3.3 Start and End Tags

Input Document
--------------
<!DOCTYPE doc [<!ATTLIST e9 attr CDATA "default">]>
<doc>
  <e1   />
  <e2   ></e2>
  <e3    name = "elem3"   id="elem3"    />
  <e4    name="elem4"   id="elem4"    ></e4>
  <e5 a:attr="out" b:attr="sorted" attr2="all" attr="I'm"
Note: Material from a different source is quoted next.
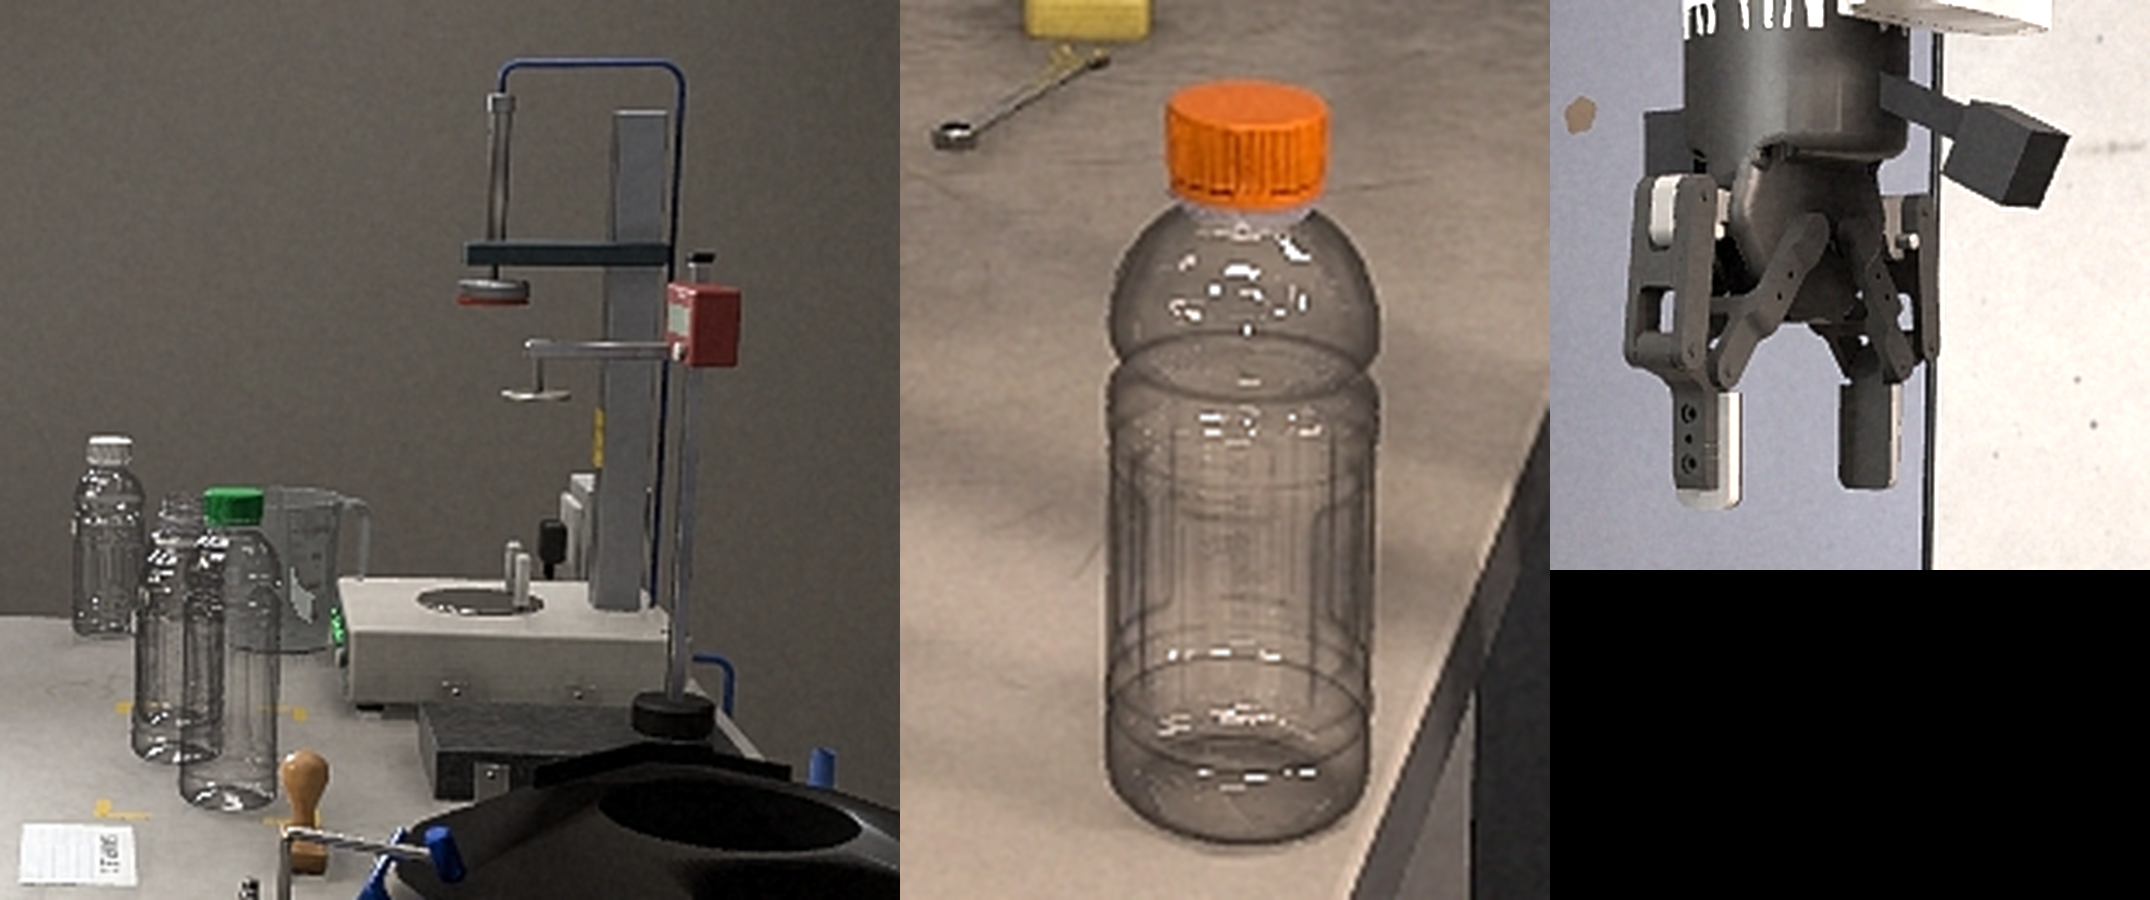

      xmlns:b="http://www.ietf.org"
      xmlns:a="http://www.w3.org"
      xmlns="http://example.org"/>
  <e6 xmlns="" xmlns:a="http://www.w3.org">
      <e7 xmlns="http://www.ietf.org">
          <e8 xmlns="" xmlns:a="http://www.w3.org">
              <e9 xmlns="" xmlns:a="http://www.ietf.org"/>
          </e8>
      </e7>
  </e6>
</doc>

Canonical Form
--------------
<doc>
  <e1></e1>
  <e2></e2>
  <e3 id="elem3" name="elem3"></e3>
  <e4 id="elem4" name="elem4"></e4>
  <e5 xmlns="http://example.org" xmlns:a="http://www.w3.org"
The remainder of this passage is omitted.